139 A. 564, 154 Md. 63, 1927 Md. LEXIS 9
CourtCourt of Appeals of Maryland
DecidedDecember 8, 1927
Docket[No. 42, October Term, 1927.]
StatusPublished
Cited by87 cases

This text of 139 A. 564 (Nelson v. Seiler) is published on Counsel Stack Legal Research, covering Court of Appeals of Maryland primary law. Counsel Stack provides free access to over 12 million legal documents including statutes, case law, regulations, and constitutions.

Bluebook
Nelson v. Seiler, 139 A. 564, 154 Md. 63, 1927 Md. LEXIS 9 (Md. 1927).

Opinion

Bond, C. J.,

delivered the opinion of the Court.

Charles Seiler, while walking in the bed of Roland Avenue in Baltimore City, was struck by an automobile driven by Arthur L. Nelson, and recovered a judgment against Nelson in this case for his damages; and the defendant brings up for review rulings during the course of the trial on offers of evidence, on a motion to withdraw a juror and continue the cause for misconduct of plaintiff’s counsel to the prejudice of the defendant, - and on instructions prayed by the defendant. The accident occurred at night on June 15th, 1926. Seiler, after having ridden on an outbound car far beyond his destination, walked along Roland Avenue back toward the center of the city, and according to his own testimony, was walking-out from the sidewalk to the car tracks at the street crossing to wait for an inbound car when the automobile struck him. Nelson, who was driving the automobile — owned by his father —testified that he struck Seiler at a point in the bed of the street between crossings, and did not see Seiler until his automobile was too close to stop. The street at that point is lined by trees, and the car tracks are walled in by hedges, and there was a question of the extent to which the foliage obscured the road, -and a question 'of the strength of the street lighting. The defendant’s witnesses testified, too, that tar and gravel recently spread on the road bed added to the difficulty in seeing Seiler. There was testimony that the *67 plaintiff had been under the influence of liquor that day and night, and testimony to the contrary.

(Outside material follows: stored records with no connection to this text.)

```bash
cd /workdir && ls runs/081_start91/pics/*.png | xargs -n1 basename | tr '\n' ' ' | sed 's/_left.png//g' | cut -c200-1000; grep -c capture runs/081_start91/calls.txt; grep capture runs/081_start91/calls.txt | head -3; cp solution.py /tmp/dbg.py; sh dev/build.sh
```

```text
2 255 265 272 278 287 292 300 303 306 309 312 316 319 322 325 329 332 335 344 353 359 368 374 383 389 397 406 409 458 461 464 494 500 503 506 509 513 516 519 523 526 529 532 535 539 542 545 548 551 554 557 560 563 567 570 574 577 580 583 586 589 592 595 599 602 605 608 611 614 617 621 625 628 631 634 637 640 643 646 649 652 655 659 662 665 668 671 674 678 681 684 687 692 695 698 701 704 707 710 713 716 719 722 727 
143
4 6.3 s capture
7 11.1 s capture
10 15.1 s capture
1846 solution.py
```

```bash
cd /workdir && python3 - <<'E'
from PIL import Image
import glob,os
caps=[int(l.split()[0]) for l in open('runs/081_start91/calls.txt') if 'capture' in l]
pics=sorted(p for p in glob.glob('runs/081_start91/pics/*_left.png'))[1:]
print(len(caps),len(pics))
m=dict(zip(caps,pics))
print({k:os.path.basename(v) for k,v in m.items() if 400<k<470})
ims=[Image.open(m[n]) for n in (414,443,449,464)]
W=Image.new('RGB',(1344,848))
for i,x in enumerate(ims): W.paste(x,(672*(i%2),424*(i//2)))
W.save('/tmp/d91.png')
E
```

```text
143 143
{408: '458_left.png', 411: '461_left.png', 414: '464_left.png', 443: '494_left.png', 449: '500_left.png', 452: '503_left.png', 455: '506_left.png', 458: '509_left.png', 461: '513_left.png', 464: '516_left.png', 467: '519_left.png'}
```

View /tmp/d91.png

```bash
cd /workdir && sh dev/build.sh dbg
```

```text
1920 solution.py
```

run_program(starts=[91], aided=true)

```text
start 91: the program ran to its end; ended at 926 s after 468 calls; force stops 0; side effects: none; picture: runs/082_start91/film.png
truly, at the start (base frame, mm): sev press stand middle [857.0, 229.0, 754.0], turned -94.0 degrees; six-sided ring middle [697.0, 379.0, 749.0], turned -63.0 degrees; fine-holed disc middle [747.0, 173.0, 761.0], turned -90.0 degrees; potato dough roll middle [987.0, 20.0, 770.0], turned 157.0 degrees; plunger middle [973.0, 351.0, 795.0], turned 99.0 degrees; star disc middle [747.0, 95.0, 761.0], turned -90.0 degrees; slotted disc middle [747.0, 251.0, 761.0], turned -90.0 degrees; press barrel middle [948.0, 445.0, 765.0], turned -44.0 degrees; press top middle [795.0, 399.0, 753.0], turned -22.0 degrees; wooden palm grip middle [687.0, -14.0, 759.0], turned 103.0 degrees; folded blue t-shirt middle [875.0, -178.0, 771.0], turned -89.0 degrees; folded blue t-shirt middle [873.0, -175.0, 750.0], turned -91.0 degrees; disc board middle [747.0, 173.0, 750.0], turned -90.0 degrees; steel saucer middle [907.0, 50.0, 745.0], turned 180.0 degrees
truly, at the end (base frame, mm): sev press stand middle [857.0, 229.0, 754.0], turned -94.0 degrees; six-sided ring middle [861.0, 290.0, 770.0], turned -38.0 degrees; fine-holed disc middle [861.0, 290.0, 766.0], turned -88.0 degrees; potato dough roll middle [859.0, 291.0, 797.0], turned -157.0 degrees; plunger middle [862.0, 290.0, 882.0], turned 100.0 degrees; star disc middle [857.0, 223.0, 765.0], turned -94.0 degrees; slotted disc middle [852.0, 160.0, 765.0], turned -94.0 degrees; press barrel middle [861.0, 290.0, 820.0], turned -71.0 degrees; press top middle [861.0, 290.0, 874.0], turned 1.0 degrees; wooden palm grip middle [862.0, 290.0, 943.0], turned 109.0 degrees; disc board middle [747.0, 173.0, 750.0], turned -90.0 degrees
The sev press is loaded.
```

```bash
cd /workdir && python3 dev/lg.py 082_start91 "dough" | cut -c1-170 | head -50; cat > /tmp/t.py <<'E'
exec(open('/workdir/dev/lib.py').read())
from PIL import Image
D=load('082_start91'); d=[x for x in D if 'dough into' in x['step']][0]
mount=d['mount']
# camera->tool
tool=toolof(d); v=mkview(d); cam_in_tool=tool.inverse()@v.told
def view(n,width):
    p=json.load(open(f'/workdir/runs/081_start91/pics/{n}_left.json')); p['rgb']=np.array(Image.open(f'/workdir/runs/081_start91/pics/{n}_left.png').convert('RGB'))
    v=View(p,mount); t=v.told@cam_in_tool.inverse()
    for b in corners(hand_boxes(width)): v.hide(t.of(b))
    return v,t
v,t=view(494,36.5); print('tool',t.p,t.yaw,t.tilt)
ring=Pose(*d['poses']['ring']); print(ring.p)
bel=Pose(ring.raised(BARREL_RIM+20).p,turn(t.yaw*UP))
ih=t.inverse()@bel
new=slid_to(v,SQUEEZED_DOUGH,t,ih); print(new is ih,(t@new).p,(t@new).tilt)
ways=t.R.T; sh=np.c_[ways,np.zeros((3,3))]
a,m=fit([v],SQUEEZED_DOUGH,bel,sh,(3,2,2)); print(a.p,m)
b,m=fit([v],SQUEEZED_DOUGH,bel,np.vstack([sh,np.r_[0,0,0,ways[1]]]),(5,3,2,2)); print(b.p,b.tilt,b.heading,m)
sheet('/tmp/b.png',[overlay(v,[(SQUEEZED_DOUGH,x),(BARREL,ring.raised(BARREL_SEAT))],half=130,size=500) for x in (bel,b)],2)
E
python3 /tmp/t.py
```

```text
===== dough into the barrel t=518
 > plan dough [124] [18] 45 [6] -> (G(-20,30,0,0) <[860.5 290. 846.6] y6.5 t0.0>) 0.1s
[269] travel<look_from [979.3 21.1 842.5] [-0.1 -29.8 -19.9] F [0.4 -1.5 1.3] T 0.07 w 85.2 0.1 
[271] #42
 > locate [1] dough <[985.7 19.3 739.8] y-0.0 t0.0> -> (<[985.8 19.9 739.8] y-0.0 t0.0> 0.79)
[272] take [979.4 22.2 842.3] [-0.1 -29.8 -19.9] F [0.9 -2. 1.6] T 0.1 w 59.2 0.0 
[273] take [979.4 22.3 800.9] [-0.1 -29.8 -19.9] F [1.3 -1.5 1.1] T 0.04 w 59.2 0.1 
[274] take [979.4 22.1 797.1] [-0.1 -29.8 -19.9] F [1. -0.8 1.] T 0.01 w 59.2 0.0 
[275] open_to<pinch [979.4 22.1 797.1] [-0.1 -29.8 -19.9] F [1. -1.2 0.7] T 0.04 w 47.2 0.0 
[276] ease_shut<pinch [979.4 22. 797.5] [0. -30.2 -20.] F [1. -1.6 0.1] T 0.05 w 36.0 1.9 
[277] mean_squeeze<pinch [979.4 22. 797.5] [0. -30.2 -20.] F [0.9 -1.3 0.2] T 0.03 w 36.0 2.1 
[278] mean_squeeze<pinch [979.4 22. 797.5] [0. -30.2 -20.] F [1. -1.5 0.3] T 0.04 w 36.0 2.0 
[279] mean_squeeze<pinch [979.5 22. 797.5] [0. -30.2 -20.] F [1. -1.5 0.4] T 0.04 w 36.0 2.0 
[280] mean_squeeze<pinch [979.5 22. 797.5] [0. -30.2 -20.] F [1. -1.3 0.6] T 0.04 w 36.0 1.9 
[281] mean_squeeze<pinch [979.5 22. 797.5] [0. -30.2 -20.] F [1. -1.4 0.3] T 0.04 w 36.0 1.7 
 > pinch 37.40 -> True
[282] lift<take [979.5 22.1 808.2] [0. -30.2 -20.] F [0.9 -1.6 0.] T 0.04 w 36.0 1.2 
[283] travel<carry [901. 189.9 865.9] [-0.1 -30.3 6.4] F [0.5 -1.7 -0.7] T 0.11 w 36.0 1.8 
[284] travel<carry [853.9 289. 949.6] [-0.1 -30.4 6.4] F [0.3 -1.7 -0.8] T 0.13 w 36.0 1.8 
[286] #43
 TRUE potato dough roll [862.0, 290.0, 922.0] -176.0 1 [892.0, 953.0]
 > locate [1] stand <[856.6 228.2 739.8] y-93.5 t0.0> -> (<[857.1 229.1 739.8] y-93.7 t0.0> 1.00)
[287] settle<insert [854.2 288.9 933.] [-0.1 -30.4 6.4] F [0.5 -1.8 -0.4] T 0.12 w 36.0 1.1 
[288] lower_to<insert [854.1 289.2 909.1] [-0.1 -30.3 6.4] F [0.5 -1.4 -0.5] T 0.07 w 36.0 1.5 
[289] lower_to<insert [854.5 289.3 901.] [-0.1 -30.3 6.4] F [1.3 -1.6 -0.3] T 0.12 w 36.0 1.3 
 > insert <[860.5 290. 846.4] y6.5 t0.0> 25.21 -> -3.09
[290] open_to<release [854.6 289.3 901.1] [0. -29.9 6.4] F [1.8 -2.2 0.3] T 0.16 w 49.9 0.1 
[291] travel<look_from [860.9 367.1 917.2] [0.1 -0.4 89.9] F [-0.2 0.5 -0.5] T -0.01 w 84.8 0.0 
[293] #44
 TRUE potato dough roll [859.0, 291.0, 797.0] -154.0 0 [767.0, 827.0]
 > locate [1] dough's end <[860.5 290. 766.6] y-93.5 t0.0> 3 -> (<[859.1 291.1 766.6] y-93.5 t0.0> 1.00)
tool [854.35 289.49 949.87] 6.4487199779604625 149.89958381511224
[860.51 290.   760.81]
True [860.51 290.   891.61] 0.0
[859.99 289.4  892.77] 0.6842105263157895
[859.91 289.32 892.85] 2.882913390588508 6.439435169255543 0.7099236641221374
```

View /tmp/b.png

The appellant’s father was joined as a defendant, but at the end of all the testimony and the rulings on prayers for instructions, a judgment of non pros, was taken as to that one defendant.

The exceptions group themselves about seven questions, and two of these of chief importance are here considered first. One is a question whether a defendant testifying in such a suit may for the purpose of impeaching his veracity as a witness be asked whether he has been arrested and convicted of violations of the motor vehicle law in the past. The defendant here, now appellant, was asked whether he had not been convicted before a magistrate, in Baltimore Oounty, in 1924, of exceeding the legal speed limit, and he answered that he had been. Again he was asked whether before that he had not been convicted and fined for reckless driving in Montgomery Oounty, and he answered that he had not. He was asked whether he had not been found guilty of driving without having his license in his possession in 1920 and again in 1923, and he answered that he had been twice convicted of that offense. Objections to all these questions were overruled.

It has been held by this court, and apparently by a majority of courts of other states, that to impeach the veracity of any witness he may be asked whether he has been convicted of crime. Smith v. State, 64 Md. 25; McLaughlin v. Mencke, 80 Md. 83; Deck v. Balto. & O. R. Co., 100 Md. 168; Mattingly v. Montgomery, 106 Md. 461; Balto. & O. R. Co. v. Strube, 111 Md. 119; United Railways v. Phillips, 129 Md. 328; Annarina v. Boland, 136 Md. 365; Lavine v. Ahramson, 142 Md. 222. And see generally a review of decisions in notes, 6 A. L. R. 1608, and 25 A. L. R. 339. It has also been held in this state that a conviction for violation of the criminal law in the very transaction made the basis of a present suit for damages may be introduced to substantiate the evidence of the plaintiff as to the defendant’s actions. Mattingly v. Montgomery, and Balto. & O. R. Co. *68 v. Strube, supra. But we are not concerned with, a conviction arising out of the same accident here; no question as to that was asked.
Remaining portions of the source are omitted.